PEER-TO-PEER lending firms have been reassuring their investors about the safety of their platforms in the aftermath of Collateral going into administration.
Business lenders Ablrate and MoneyThing have both sent messages to their customers detailing their stability, performance and regulatory requirements that mean they have to hold client money separately and have a ‘living will’ that puts a plan in place should a business fail.
Peer2Peer Finance News is aware of investors on other platforms asking to withdraw their funds after Collateral’s website shut down.
Filip Karadaghi, managing director of buy-to-let P2P platform LandlordInvest, said they had seen more withdrawals than usual.
“It is an very unfortunate situation and we are sorry for all affected parties,” he said.
“We hope that this will not result in any capital losses. We had more withdrawals than usually relating to investors withdrawing uninvested funds which we fully understand.

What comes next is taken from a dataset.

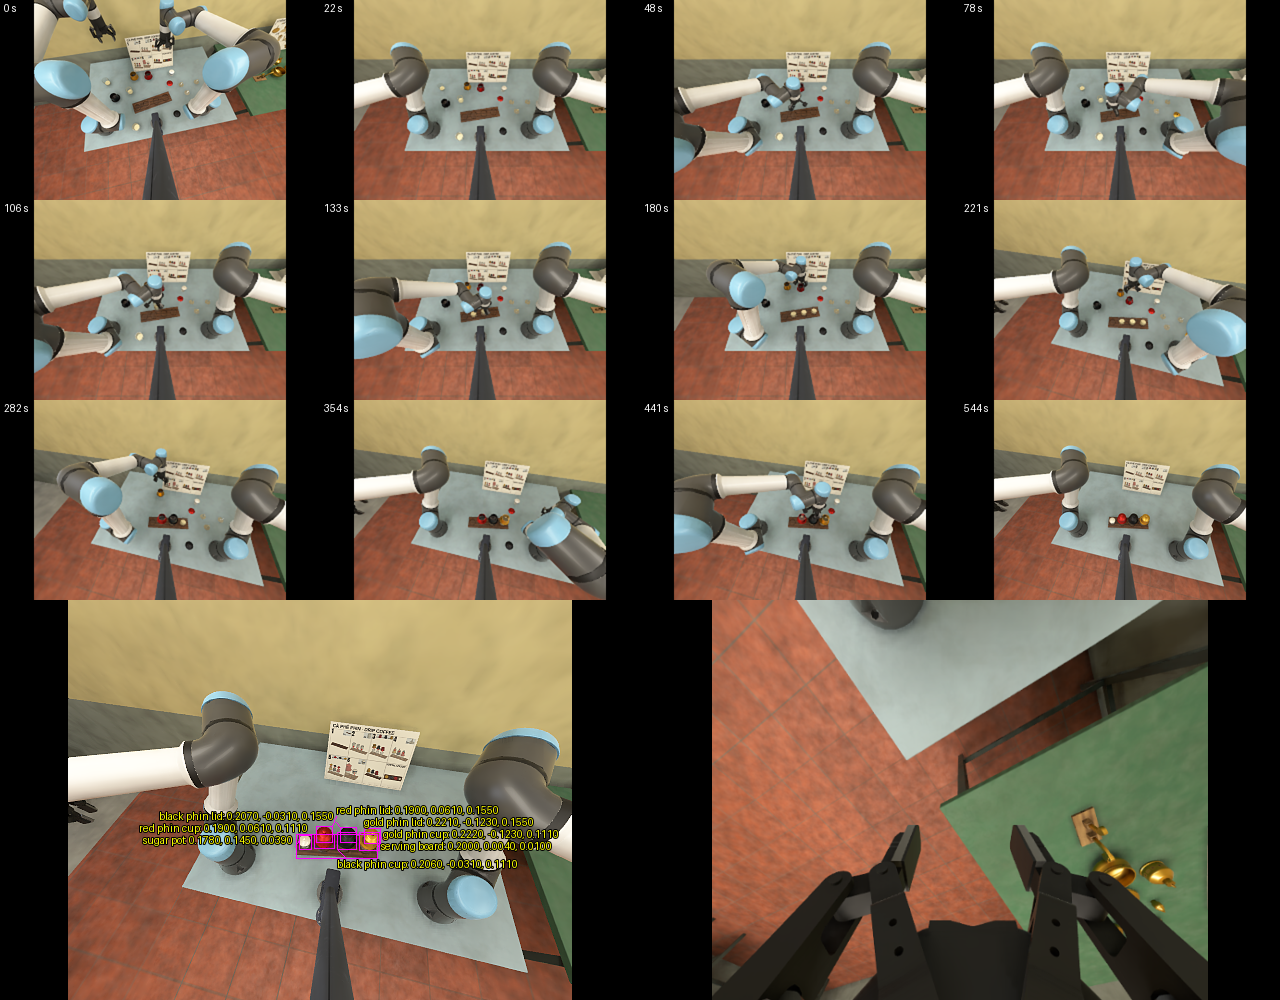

“LandlordInvest is fully Financial Conduct Authority (FCA) authorised which means that we have to follow FCA’s client money rules. Among other things, this includes protecting client money and segregating them from our own funds. We keep our client money trust accounts with RBS.
“It is difficult to predict what the consequences might be, but it does certainly not help the industry to gain acceptance by the wider investment community.”
Ablrate has emailed investors to detail its ‘living will’ procedure. Founder David Bradley-Ward told Peer2Peer Finance News that some of its investors were asking about the Collateral situation.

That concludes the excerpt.